I see on the article's talk page that some editors don't think the article is sufficiently critical of NSS, but it does seem a whole lot more critical than it was before.
There's no doubt the article is much better than it was. Infinitely better. But the legacy of Weiss is the article's probationary status, which means it currently looks the way it should have about one year ago.
What's the ultimate cause of death of every human ever born? Lack of oxygen to the brain.
What's the ultimate cause of death of every company ever founded? Lack of cash.
In humans, the process can take place slowly and naturally, as with illness, or quickly, as with a bullet.
Lehman was sick and it might have proved terminal, but we'll never know, because naked short sellers put a bullet in Lehman's head.
I do believe that had Lehman's demise been allowed to progress naturally, the shock to the system would have been much less severe. Lehman might have been acquired or even bailed out.
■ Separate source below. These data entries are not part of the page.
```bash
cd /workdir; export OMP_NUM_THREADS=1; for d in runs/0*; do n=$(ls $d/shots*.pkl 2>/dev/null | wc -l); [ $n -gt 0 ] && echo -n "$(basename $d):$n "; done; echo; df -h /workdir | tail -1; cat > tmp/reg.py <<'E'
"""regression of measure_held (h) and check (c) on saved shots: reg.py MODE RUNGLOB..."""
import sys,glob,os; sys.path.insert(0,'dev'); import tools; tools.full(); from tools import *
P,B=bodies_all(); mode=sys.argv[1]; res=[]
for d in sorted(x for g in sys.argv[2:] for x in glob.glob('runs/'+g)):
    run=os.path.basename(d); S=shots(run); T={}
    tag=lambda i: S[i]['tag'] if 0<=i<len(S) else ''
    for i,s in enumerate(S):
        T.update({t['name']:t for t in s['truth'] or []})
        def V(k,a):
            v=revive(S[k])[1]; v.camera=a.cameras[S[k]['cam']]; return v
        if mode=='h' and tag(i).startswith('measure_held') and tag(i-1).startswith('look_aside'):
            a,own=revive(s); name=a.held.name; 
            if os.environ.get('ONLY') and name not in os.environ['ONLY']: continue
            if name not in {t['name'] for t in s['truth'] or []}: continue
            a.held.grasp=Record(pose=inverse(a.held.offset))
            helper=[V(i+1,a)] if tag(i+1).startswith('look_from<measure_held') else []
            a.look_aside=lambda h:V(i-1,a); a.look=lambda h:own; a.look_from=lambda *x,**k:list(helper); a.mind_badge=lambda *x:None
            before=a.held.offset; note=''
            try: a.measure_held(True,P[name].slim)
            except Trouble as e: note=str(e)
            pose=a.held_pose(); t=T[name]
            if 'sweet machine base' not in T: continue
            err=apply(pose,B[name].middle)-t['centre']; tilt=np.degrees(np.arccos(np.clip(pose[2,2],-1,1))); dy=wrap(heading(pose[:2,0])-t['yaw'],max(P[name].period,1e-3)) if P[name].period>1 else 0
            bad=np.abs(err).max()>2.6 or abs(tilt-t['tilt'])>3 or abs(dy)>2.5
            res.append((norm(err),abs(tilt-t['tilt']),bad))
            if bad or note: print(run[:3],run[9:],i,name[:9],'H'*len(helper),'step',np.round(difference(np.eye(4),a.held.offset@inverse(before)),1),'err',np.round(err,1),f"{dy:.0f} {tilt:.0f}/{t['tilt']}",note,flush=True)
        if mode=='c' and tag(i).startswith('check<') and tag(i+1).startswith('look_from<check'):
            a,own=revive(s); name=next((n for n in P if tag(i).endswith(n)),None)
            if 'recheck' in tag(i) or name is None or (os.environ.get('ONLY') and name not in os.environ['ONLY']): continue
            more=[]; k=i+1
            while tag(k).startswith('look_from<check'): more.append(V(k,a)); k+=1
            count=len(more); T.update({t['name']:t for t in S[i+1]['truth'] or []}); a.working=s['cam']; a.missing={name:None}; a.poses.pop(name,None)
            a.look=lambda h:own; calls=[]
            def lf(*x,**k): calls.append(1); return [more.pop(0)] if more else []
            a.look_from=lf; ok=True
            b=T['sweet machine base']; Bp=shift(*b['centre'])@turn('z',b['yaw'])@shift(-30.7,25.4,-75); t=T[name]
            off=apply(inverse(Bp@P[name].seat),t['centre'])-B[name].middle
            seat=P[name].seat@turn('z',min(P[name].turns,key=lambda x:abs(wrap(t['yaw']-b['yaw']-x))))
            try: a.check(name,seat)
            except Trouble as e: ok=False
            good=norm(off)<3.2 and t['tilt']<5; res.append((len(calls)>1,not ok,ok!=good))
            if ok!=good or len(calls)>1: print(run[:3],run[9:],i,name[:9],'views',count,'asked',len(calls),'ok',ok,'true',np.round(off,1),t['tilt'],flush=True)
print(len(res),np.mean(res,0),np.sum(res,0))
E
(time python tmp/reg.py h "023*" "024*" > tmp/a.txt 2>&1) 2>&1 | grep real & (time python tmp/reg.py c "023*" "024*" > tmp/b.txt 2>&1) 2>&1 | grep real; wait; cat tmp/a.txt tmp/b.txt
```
More importantly, AIG would almost certainly not be in its current bind, caused mainly by having to pay out on the Lehman credit default swaps (life insurance policies) the naked short sellers apparently wrote before pulling the trigger.
But then again, now we taxpayers own 80% of an insurance company, so maybe it wasn't such a bad deal after all.
I recently created this video, which addresses the larger issue.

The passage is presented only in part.